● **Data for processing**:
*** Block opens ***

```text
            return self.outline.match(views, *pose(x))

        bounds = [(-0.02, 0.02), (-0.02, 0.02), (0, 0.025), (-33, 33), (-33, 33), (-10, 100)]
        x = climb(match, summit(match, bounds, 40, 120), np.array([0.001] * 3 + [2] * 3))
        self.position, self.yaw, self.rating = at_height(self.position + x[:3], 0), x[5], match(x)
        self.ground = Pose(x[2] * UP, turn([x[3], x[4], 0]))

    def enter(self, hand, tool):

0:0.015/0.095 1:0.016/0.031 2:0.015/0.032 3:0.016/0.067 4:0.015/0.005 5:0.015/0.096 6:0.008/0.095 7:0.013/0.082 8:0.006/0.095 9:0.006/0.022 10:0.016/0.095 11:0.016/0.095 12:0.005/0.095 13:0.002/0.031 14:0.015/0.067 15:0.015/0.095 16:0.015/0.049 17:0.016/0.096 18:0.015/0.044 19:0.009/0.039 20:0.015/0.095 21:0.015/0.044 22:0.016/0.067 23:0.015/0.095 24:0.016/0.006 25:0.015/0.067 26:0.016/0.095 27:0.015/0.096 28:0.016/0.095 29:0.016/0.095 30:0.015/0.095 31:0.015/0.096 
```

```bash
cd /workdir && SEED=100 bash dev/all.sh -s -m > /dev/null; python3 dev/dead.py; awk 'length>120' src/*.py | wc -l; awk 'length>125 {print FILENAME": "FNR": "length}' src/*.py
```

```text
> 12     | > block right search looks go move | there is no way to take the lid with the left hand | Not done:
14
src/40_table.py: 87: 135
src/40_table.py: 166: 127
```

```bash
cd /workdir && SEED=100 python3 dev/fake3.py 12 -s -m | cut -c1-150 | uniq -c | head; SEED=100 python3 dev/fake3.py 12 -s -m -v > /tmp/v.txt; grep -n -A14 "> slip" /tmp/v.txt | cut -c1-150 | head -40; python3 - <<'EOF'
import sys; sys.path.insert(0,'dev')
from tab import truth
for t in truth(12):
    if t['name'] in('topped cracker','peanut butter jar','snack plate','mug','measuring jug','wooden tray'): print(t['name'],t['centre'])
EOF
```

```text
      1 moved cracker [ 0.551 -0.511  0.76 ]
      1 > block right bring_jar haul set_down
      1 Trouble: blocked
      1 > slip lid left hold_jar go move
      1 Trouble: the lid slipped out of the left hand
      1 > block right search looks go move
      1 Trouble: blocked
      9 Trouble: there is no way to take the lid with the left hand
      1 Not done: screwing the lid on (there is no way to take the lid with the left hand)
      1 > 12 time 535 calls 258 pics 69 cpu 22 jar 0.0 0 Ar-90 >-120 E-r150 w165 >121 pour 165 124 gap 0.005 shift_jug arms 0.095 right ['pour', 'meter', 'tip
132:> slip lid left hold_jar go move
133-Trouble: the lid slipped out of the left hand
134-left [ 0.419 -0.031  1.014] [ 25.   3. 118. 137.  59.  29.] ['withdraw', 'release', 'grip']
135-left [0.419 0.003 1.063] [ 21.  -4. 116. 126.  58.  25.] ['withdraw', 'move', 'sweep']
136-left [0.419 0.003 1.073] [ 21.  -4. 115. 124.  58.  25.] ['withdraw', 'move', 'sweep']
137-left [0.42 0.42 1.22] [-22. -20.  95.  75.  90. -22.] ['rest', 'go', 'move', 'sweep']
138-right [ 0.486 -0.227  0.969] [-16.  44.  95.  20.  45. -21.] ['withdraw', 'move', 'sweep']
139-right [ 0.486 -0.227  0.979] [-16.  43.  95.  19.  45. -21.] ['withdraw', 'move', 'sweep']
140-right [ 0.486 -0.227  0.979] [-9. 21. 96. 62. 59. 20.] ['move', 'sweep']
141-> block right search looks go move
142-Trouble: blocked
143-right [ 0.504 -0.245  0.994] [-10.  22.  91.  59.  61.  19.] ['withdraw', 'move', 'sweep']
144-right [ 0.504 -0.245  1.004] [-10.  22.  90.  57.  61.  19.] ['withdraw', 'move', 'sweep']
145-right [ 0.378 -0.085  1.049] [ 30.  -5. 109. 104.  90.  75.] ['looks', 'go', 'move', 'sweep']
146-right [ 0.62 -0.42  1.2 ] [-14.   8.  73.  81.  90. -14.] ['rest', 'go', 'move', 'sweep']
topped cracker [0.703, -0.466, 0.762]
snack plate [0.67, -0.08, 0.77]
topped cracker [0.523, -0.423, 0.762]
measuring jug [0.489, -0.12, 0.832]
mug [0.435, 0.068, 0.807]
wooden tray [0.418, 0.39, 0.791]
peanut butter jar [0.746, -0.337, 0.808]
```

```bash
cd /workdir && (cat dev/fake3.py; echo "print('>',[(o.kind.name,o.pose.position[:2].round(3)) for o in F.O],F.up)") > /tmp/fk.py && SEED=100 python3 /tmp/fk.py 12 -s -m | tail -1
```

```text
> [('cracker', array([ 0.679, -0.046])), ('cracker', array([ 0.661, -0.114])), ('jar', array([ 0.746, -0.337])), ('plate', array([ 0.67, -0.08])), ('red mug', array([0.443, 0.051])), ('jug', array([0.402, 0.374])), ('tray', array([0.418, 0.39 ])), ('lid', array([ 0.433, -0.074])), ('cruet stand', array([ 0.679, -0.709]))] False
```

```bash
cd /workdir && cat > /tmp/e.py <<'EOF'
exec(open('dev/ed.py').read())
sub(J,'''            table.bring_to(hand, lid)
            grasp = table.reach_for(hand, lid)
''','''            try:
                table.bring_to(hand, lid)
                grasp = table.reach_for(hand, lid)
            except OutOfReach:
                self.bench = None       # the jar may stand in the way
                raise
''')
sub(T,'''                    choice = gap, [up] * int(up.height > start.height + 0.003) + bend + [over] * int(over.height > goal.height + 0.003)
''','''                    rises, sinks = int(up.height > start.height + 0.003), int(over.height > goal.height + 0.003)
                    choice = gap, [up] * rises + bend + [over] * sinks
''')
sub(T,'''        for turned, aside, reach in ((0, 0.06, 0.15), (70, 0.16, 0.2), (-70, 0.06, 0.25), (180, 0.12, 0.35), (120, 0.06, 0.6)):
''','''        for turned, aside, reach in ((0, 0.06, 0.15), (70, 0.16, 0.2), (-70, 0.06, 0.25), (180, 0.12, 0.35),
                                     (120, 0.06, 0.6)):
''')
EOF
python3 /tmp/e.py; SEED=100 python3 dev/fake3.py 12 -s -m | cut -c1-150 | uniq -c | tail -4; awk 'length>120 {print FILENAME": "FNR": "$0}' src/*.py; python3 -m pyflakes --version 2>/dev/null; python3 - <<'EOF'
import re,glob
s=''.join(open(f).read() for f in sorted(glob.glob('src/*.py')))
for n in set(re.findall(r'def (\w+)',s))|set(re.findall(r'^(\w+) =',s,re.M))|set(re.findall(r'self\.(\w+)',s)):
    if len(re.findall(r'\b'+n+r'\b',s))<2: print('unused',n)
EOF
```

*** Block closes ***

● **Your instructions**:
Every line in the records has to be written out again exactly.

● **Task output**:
```text
            return self.outline.match(views, *pose(x))

        bounds = [(-0.02, 0.02), (-0.02, 0.02), (0, 0.025), (-33, 33), (-33, 33), (-10, 100)]
        x = climb(match, summit(match, bounds, 40, 120), np.array([0.001] * 3 + [2] * 3))
        self.position, self.yaw, self.rating = at_height(self.position + x[:3], 0), x[5], match(x)
        self.ground = Pose(x[2] * UP, turn([x[3], x[4], 0]))

    def enter(self, hand, tool):

0:0.015/0.095 1:0.016/0.031 2:0.015/0.032 3:0.016/0.067 4:0.015/0.005 5:0.015/0.096 6:0.008/0.095 7:0.013/0.082 8:0.006/0.095 9:0.006/0.022 10:0.016/0.095 11:0.016/0.095 12:0.005/0.095 13:0.002/0.031 14:0.015/0.067 15:0.015/0.095 16:0.015/0.049 17:0.016/0.096 18:0.015/0.044 19:0.009/0.039 20:0.015/0.095 21:0.015/0.044 22:0.016/0.067 23:0.015/0.095 24:0.016/0.006 25:0.015/0.067 26:0.016/0.095 27:0.015/0.096 28:0.016/0.095 29:0.016/0.095 30:0.015/0.095 31:0.015/0.096 
```

```bash
cd /workdir && SEED=100 bash dev/all.sh -s -m > /dev/null; python3 dev/dead.py; awk 'length>120' src/*.py | wc -l; awk 'length>125 {print FILENAME": "FNR": "length}' src/*.py
```

```text
> 12     | > block right search looks go move | there is no way to take the lid with the left hand | Not done:
14
src/40_table.py: 87: 135
src/40_table.py: 166: 127
```

```bash
cd /workdir && SEED=100 python3 dev/fake3.py 12 -s -m | cut -c1-150 | uniq -c | head; SEED=100 python3 dev/fake3.py 12 -s -m -v > /tmp/v.txt; grep -n -A14 "> slip" /tmp/v.txt | cut -c1-150 | head -40; python3 - <<'EOF'
import sys; sys.path.insert(0,'dev')
from tab import truth
for t in truth(12):
    if t['name'] in('topped cracker','peanut butter jar','snack plate','mug','measuring jug','wooden tray'): print(t['name'],t['centre'])
EOF
```

```text
      1 moved cracker [ 0.551 -0.511  0.76 ]
      1 > block right bring_jar haul set_down
      1 Trouble: blocked
      1 > slip lid left hold_jar go move
      1 Trouble: the lid slipped out of the left hand
      1 > block right search looks go move
      1 Trouble: blocked
      9 Trouble: there is no way to take the lid with the left hand
      1 Not done: screwing the lid on (there is no way to take the lid with the left hand)
      1 > 12 time 535 calls 258 pics 69 cpu 22 jar 0.0 0 Ar-90 >-120 E-r150 w165 >121 pour 165 124 gap 0.005 shift_jug arms 0.095 right ['pour', 'meter', 'tip
132:> slip lid left hold_jar go move
133-Trouble: the lid slipped out of the left hand
134-left [ 0.419 -0.031  1.014] [ 25.   3. 118. 137.  59.  29.] ['withdraw', 'release', 'grip']
135-left [0.419 0.003 1.063] [ 21.  -4. 116. 126.  58.  25.] ['withdraw', 'move', 'sweep']
136-left [0.419 0.003 1.073] [ 21.  -4. 115. 124.  58.  25.] ['withdraw', 'move', 'sweep']
137-left [0.42 0.42 1.22] [-22. -20.  95.  75.  90. -22.] ['rest', 'go', 'move', 'sweep']
138-right [ 0.486 -0.227  0.969] [-16.  44.  95.  20.  45. -21.] ['withdraw', 'move', 'sweep']
139-right [ 0.486 -0.227  0.979] [-16.  43.  95.  19.  45. -21.] ['withdraw', 'move', 'sweep']
140-right [ 0.486 -0.227  0.979] [-9. 21. 96. 62. 59. 20.] ['move', 'sweep']
141-> block right search looks go move
142-Trouble: blocked
143-right [ 0.504 -0.245  0.994] [-10.  22.  91.  59.  61.  19.] ['withdraw', 'move', 'sweep']
144-right [ 0.504 -0.245  1.004] [-10.  22.  90.  57.  61.  19.] ['withdraw', 'move', 'sweep']
145-right [ 0.378 -0.085  1.049] [ 30.  -5. 109. 104.  90.  75.] ['looks', 'go', 'move', 'sweep']
146-right [ 0.62 -0.42  1.2 ] [-14.   8.  73.  81.  90. -14.] ['rest', 'go', 'move', 'sweep']
topped cracker [0.703, -0.466, 0.762]
snack plate [0.67, -0.08, 0.77]
topped cracker [0.523, -0.423, 0.762]
measuring jug [0.489, -0.12, 0.832]
mug [0.435, 0.068, 0.807]
wooden tray [0.418, 0.39, 0.791]
peanut butter jar [0.746, -0.337, 0.808]
```

```bash
cd /workdir && (cat dev/fake3.py; echo "print('>',[(o.kind.name,o.pose.position[:2].round(3)) for o in F.O],F.up)") > /tmp/fk.py && SEED=100 python3 /tmp/fk.py 12 -s -m | tail -1
```

```text
> [('cracker', array([ 0.679, -0.046])), ('cracker', array([ 0.661, -0.114])), ('jar', array([ 0.746, -0.337])), ('plate', array([ 0.67, -0.08])), ('red mug', array([0.443, 0.051])), ('jug', array([0.402, 0.374])), ('tray', array([0.418, 0.39 ])), ('lid', array([ 0.433, -0.074])), ('cruet stand', array([ 0.679, -0.709]))] False
```

```bash
cd /workdir && cat > /tmp/e.py <<'EOF'
exec(open('dev/ed.py').read())
sub(J,'''            table.bring_to(hand, lid)
            grasp = table.reach_for(hand, lid)
''','''            try:
                table.bring_to(hand, lid)
                grasp = table.reach_for(hand, lid)
            except OutOfReach:
                self.bench = None       # the jar may stand in the way
                raise
''')
sub(T,'''                    choice = gap, [up] * int(up.height > start.height + 0.003) + bend + [over] * int(over.height > goal.height + 0.003)
''','''                    rises, sinks = int(up.height > start.height + 0.003), int(over.height > goal.height + 0.003)
                    choice = gap, [up] * rises + bend + [over] * sinks
''')
sub(T,'''        for turned, aside, reach in ((0, 0.06, 0.15), (70, 0.16, 0.2), (-70, 0.06, 0.25), (180, 0.12, 0.35), (120, 0.06, 0.6)):
''','''        for turned, aside, reach in ((0, 0.06, 0.15), (70, 0.16, 0.2), (-70, 0.06, 0.25), (180, 0.12, 0.35),
                                     (120, 0.06, 0.6)):
''')
EOF
python3 /tmp/e.py; SEED=100 python3 dev/fake3.py 12 -s -m | cut -c1-150 | uniq -c | tail -4; awk 'length>120 {print FILENAME": "FNR": "$0}' src/*.py; python3 -m pyflakes --version 2>/dev/null; python3 - <<'EOF'
import re,glob
s=''.join(open(f).read() for f in sorted(glob.glob('src/*.py')))
for n in set(re.findall(r'def (\w+)',s))|set(re.findall(r'^(\w+) =',s,re.M))|set(re.findall(r'self\.(\w+)',s)):
    if len(re.findall(r'\b'+n+r'\b',s))<2: print('unused',n)
EOF
```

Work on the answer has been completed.